Formato: Online Artículo Texto
Lenguaje:English
Publicado: Impact Journals LLC 2019
Materias:
Acceso en línea:https://www.ncbi.nlm.nih.gov/pmc/articles/PMC6756864/
https://www.ncbi.nlm.nih.gov/pubmed/31565189
http://dx.doi.org/10.18632/oncotarget.27182
Descripción
Sumario:The presence of macrophages within breast tumors correlates with metastatic potential. These tumor-associated macrophages often take on a pro-tumorigenic (M2-like) phenotype resulting in the secretion of growth factors and proteases, including the lysosomal protease cathepsin L. Since cathepsin L also is frequently secreted by breast cancer cells and contributes to tumor invasion, metastasis, and angiogenesis, we hypothesized that secretion of cathepsin L by both tumor-associated macrophages and neoplastic cells would facilitate the metastatic phenotype.

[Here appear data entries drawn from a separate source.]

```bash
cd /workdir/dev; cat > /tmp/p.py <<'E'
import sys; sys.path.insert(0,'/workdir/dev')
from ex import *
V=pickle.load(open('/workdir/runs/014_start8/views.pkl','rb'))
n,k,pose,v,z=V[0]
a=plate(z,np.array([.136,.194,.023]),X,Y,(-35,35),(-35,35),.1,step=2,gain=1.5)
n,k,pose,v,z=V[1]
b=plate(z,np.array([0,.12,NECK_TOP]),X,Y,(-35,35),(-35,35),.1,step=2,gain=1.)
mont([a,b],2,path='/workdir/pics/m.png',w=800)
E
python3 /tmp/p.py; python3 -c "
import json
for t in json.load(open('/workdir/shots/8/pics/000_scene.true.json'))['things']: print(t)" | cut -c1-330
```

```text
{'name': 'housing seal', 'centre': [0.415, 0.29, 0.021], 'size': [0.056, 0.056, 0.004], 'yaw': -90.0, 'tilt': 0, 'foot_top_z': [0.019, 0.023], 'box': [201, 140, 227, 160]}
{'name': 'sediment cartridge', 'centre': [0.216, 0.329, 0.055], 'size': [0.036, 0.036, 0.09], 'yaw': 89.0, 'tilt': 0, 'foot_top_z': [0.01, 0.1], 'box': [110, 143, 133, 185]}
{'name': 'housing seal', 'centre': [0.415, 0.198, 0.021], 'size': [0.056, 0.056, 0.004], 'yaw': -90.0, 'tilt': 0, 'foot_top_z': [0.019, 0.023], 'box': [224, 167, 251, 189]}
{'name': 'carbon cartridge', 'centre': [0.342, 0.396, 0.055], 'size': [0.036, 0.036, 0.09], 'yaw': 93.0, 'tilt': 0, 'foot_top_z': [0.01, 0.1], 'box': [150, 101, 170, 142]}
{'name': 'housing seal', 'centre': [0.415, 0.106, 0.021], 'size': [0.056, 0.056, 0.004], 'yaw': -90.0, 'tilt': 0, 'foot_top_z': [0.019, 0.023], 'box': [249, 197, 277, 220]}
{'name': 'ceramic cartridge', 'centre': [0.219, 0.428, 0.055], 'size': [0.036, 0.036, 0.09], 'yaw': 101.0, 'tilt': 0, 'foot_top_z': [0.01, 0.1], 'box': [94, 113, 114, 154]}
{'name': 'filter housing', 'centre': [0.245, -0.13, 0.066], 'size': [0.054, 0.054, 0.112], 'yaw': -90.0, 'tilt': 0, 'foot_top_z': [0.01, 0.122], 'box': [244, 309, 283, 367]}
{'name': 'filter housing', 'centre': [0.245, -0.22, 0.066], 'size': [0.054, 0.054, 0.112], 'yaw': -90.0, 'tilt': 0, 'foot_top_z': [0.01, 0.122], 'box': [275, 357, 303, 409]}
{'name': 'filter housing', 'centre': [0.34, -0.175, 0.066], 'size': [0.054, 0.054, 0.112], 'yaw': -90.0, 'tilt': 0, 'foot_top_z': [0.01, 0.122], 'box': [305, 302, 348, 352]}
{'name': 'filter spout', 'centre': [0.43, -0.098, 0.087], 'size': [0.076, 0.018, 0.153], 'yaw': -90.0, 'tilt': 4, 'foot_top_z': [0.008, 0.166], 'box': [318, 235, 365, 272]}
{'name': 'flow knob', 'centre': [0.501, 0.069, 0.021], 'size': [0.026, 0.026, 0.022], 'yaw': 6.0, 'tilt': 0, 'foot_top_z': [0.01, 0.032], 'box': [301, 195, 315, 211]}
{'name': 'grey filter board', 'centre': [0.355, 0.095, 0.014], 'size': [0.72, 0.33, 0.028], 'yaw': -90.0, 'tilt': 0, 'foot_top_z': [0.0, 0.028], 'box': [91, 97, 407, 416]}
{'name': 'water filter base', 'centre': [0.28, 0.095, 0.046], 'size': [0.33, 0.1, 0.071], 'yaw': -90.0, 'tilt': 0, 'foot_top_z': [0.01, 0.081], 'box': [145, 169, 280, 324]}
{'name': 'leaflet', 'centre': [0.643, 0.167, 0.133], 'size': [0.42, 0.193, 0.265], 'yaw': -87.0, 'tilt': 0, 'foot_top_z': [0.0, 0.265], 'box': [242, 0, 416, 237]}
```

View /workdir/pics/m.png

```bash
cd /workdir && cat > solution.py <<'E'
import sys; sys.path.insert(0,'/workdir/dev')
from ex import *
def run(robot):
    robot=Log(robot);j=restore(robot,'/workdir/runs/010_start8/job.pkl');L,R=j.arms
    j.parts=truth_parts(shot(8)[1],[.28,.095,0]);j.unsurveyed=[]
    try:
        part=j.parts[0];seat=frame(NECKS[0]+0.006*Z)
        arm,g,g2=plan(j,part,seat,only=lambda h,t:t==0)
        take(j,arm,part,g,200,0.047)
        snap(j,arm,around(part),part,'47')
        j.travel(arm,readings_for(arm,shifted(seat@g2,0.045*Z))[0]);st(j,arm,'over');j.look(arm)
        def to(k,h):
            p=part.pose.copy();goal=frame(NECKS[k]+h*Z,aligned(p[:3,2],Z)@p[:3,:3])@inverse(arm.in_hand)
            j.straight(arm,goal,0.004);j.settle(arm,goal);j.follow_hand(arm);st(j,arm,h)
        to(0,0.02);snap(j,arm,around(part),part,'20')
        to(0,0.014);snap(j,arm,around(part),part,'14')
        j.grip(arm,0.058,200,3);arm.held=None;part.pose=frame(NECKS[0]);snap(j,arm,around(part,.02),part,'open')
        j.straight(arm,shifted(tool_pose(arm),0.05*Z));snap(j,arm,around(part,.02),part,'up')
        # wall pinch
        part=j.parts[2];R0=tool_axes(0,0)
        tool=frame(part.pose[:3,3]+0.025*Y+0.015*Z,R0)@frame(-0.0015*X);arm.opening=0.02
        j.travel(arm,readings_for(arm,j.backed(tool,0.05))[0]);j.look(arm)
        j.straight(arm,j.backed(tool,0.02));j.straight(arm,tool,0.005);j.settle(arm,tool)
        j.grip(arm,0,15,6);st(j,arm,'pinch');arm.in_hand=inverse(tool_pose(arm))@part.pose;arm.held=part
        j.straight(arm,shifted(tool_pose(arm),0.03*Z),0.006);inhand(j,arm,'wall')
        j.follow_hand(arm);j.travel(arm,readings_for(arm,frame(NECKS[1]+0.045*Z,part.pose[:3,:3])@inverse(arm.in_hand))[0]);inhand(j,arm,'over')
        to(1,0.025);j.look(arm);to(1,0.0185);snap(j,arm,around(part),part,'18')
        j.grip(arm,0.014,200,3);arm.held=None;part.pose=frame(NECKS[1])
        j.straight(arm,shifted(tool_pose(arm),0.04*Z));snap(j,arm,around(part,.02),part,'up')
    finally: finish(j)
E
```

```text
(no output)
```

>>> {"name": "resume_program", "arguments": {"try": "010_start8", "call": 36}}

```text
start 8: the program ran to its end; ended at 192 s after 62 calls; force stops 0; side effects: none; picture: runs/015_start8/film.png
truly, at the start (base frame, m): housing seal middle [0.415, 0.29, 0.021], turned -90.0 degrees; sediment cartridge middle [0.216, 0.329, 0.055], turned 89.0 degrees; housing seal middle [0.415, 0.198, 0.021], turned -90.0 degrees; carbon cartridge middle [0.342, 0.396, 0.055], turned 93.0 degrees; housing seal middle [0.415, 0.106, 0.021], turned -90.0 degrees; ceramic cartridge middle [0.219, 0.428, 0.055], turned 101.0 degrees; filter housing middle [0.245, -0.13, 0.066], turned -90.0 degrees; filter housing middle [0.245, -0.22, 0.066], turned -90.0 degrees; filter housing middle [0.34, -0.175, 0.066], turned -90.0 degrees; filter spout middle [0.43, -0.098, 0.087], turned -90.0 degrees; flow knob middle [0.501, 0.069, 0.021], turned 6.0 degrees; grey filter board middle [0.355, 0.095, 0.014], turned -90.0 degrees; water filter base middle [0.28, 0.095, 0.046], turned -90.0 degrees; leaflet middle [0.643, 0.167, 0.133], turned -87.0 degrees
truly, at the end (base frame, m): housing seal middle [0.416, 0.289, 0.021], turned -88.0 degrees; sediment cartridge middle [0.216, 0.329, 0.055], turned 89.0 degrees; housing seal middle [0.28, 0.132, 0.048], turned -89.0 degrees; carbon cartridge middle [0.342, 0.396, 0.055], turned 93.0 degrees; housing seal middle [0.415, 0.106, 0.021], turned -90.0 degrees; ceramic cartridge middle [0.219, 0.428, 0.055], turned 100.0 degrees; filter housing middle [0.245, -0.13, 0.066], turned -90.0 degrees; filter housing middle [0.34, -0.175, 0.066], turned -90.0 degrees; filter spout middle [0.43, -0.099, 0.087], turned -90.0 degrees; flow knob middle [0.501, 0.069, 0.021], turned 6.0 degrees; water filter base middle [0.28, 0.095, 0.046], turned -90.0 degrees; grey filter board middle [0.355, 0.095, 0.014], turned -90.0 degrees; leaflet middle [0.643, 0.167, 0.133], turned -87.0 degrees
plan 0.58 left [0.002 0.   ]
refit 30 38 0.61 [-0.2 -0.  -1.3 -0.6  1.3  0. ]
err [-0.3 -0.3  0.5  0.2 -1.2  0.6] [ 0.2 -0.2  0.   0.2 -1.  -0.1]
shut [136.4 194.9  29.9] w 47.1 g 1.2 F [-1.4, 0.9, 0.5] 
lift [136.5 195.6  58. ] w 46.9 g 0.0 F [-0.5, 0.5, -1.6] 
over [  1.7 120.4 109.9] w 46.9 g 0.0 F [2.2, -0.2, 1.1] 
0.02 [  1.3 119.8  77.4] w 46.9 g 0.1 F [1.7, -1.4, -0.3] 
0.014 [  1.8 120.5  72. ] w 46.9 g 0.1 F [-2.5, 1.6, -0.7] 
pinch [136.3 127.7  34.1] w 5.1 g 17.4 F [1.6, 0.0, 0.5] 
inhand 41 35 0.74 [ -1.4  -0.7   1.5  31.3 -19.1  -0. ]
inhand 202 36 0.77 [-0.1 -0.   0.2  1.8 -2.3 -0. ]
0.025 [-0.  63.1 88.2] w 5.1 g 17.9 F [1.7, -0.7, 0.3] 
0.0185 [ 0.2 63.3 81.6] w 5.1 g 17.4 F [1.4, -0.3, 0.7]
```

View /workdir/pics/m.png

Our results showed that the novel cathepsin L/K inhibitors KGP94 and KGP207 could inhibit in vitro M2 macrophage invasion and reduce the macrophage-stimulated invasion of 4T1 murine breast cancer cells. KGP94 and KGP207 treatment also reduced the expression of several M2-associated markers, suggesting that cathepsin L activity may be important for IL-4-driven M0 to M2 differentiation. In addition, cathepsin L shRNA knockdown studies revealed that cathepsin L from both the tumor cell and the macrophage population is important for tumor cell invasion. Thus our data suggest that tumor cells and macrophages may both contribute to the cathepsin L-driven metastatic phenotype of breast cancer. Taken together, these studies highlight the importance of cathepsin L in macrophage functions and suggest that cathepsin inhibition strategies may be therapeutically beneficial by impairing the progression of tumors with high infiltration of M2 macrophages.